With this insight into his life and the sources of Salvador Dali's creativity, the message of "El Somni" becomes much more apparent. Knowing about his obsession with death and corpses, when I look at the sleeping man in the painting, I can't help but think that he isn't sleeping at all. He is deceased. The crutches are holding his inanimate face in place so his loved ones may recognize his soul-less body. When rigor-mortis sets in, the crutches can be removed and the face will hold its shape. A common myth is that the soul of a man is removed through the back of the neck - exactly where the black cloak of Death is resting in the painting. In fact, the entire head looks as if it is having the life drained from it.

The images in the background of "El Somni" are clearer now, more than ever! I feel a rush of excitement - as if I've just broken a code of some kind! Dali's influence by Greek mythology never impacted my view of "El Somni" before this moment. The robed figure in the background is Charon - the ferryman of the River Styx. The River Styx is a mythological crossroad between the world of the living and the realm of the dead, called Hades. One would face a giant, three-headed dog named Cerberus, who would allow entrance into Hades after one successfully crossed the fiery River Styx. Cerberus is portrayed in "El Somni" by the brown-specked spaniel that leans on a crutch.

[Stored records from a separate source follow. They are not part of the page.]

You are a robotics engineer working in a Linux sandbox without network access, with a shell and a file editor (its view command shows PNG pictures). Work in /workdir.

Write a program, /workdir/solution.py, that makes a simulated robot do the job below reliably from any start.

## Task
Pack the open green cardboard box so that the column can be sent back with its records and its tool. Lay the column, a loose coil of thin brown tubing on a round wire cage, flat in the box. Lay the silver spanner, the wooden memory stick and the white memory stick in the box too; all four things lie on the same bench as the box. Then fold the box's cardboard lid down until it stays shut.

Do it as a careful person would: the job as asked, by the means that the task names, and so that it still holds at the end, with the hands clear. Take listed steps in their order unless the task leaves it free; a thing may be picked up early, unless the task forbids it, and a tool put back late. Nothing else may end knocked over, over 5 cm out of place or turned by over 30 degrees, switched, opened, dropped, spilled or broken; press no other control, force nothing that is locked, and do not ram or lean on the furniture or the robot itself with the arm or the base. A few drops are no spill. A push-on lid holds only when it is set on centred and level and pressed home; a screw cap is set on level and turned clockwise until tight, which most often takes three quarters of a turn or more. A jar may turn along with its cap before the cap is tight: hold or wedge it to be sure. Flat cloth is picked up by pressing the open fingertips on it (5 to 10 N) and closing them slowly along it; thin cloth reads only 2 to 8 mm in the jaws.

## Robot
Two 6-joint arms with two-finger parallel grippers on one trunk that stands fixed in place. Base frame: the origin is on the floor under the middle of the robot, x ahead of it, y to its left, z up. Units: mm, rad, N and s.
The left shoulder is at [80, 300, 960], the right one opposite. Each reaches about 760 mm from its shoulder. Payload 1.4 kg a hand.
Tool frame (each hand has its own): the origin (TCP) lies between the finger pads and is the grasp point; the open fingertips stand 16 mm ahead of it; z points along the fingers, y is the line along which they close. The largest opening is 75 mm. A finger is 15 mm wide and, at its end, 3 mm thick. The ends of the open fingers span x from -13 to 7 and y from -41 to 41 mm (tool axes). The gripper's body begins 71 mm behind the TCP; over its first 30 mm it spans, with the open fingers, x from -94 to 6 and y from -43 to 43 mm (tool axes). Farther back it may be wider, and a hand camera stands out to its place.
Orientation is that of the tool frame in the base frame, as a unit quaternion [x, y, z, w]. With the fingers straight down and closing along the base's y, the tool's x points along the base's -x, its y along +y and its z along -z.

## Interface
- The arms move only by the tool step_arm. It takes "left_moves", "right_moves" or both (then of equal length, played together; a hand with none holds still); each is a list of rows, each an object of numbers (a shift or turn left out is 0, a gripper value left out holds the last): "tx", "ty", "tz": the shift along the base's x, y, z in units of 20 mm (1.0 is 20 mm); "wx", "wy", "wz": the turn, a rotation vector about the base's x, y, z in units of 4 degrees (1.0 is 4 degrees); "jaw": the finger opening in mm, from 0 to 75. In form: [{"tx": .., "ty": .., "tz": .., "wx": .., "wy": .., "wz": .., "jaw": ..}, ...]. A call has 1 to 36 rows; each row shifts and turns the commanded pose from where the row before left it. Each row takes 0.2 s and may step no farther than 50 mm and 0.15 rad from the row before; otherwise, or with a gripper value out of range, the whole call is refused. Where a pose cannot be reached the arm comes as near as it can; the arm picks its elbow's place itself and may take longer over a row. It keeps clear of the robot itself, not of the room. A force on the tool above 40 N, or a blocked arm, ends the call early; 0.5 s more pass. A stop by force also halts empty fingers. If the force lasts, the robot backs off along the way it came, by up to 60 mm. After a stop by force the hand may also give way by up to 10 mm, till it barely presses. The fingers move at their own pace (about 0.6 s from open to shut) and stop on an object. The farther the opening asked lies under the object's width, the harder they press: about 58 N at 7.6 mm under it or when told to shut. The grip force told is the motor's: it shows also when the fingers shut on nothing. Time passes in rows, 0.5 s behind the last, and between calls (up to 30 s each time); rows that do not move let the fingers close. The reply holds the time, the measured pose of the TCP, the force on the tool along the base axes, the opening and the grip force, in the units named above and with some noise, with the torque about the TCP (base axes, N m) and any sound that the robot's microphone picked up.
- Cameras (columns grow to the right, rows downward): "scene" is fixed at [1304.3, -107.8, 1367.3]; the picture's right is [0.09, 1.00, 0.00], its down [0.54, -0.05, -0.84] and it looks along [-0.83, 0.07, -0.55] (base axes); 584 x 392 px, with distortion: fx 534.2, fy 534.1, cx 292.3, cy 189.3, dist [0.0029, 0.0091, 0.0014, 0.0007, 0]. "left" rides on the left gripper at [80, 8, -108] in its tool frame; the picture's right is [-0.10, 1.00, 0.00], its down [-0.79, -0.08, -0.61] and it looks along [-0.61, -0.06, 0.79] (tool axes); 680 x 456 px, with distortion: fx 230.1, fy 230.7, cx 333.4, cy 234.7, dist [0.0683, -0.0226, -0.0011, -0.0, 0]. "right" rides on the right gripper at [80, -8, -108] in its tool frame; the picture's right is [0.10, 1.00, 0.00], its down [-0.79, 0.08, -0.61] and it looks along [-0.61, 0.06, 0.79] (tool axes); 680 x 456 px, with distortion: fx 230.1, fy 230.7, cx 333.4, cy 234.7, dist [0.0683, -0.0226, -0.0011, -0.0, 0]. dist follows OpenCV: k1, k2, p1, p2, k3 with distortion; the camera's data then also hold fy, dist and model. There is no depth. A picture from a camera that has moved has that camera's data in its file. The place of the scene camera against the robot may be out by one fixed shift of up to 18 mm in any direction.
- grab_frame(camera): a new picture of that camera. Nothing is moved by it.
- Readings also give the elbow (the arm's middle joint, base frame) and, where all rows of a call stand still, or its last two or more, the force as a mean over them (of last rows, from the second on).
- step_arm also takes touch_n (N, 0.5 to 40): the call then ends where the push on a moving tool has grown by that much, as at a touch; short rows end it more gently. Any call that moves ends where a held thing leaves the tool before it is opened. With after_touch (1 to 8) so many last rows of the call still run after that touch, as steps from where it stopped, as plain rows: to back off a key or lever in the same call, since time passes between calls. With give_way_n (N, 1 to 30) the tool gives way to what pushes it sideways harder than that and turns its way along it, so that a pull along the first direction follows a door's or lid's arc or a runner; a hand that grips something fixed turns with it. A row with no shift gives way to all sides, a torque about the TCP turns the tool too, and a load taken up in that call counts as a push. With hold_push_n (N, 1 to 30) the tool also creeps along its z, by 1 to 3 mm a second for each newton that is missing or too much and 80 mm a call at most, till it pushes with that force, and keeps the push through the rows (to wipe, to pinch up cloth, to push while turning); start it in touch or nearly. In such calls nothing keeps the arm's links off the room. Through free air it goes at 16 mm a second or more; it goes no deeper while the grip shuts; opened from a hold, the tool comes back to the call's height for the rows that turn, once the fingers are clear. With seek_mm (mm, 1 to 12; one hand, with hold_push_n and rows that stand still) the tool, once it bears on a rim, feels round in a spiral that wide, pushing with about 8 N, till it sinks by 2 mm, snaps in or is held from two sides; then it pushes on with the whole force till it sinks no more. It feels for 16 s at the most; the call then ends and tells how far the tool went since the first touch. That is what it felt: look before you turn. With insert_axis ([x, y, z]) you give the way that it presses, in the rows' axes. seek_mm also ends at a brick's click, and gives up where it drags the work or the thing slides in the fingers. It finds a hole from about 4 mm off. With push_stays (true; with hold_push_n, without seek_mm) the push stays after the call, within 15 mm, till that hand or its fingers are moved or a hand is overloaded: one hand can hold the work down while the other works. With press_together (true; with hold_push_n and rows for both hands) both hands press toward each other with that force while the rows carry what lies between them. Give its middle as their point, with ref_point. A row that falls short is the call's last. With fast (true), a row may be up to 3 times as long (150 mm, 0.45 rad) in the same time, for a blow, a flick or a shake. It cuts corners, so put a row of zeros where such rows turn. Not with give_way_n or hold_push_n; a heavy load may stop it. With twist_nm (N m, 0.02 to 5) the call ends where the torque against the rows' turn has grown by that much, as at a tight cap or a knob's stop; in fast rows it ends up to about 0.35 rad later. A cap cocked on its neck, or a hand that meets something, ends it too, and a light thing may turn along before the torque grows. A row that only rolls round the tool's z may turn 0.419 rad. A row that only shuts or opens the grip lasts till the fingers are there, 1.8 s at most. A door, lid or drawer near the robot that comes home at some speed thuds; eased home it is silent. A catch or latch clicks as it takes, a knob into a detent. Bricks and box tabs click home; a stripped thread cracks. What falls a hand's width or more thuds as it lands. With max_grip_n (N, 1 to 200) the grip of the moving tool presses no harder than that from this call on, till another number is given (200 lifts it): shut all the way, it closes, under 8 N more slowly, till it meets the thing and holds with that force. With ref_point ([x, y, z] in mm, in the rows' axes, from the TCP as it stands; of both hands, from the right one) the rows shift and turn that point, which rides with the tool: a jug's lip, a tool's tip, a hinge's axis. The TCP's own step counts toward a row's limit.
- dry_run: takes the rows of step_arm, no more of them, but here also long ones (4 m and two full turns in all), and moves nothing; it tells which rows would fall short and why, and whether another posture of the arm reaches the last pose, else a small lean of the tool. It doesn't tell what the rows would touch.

In the last three days I have developed a new interpretation of Salvador Dali's "El Somni." By knowing more about the background and influences of Dali, I am able to see new meaning in his art. Knowledge impacts how the mind sees and interprets the outside world. You may look at the love of your life and see the person of your dreams one day, but if you know that they have committed adultery, you may see them as a disgusting and vile person the next. This principle applies to art, as well. When I first viewed Dali's "El Somni" I accepted that it depicted the mind's journey into the world of dreams and peace, but it is really analogous to Death's visit.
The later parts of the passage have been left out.